Normalizing salt content by mixing native human airway mucus samples normalizes sample rheology

• Published in: Frontiers in physiology Vol. 14; p. 1111647
• Main Authors: Markovetz, Matthew R., Hibbard, Jacob E., Plott, Lucas M., Bacudio, Lawrence G., Kissner, William J., Ghio, Andrew, Kumar, Priya A., Arora, Harendra, Hill, David B.
• Format: Journal Article
• Language: English
• Published: Switzerland Frontiers Media S.A 10.03.2023
• Subjects: airway physiology; muco-obstructive pulmonary diseases; mucus; mucus rheology; particle tracking microrheology; Physiology; particle tracking microrheology; muco-obstructive pulmonary diseases; mucus rheology; airway physiology; mucus
• ISSN: 1664-042X; 1664-042X
• DOI: 10.3389/fphys.2023.1111647

Across the globe, millions of people are affected by muco-obstructive pulmonary diseases like cystic fibrosis, asthma, and chronic obstructive pulmonary disease.
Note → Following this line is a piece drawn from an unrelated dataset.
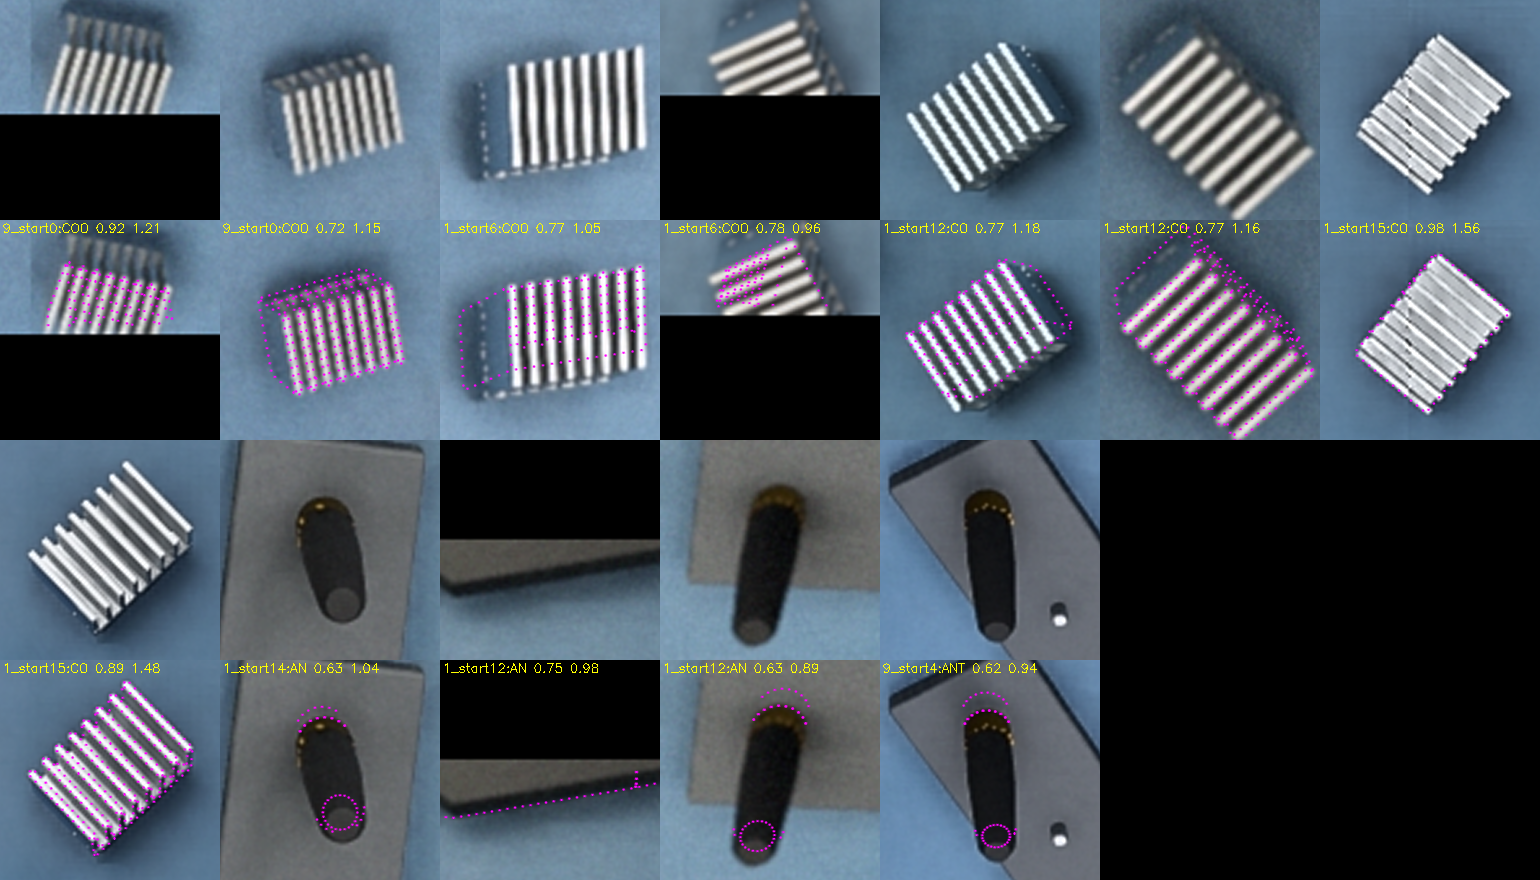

In MOPDs, the airway mucus becomes hyperconcentrated, increasing viscoelasticity and impairing mucus clearance. Research focused on treatment of MOPDs requires relevant sources of airway mucus both as a control sample type and as a basis for manipulation to study the effects of additional hyperconcentration, inflammatory milieu, and biofilm growth on the biochemical and biophysical properties of mucus. Endotracheal tube mucus has been identified as a prospective source of native airway mucus given its several advantages over sputum and airway cell culture mucus such as ease of access and in vivo production that includes surface airway and submucosal gland secretions. Still, many ETT samples suffer from altered tonicity and composition from either dehydration, salivary dilution, or other contamination. Herein, the biochemical compositions of ETT mucus from healthy human subjects were determined. Samples were characterized in terms of tonicity, pooled, and restored to normal tonicity. Salt-normalized ETT mucus exhibited similar concentration-dependent rheologic properties as originally isotonic mucus. This rheology agreed across spatial scales and with previous reports of the biophysics of ETT mucus. This work affirms previous reports of the importance of salt concentration on mucus rheology and presents methodology to increase yield native airway mucus samples for laboratory use and manipulation.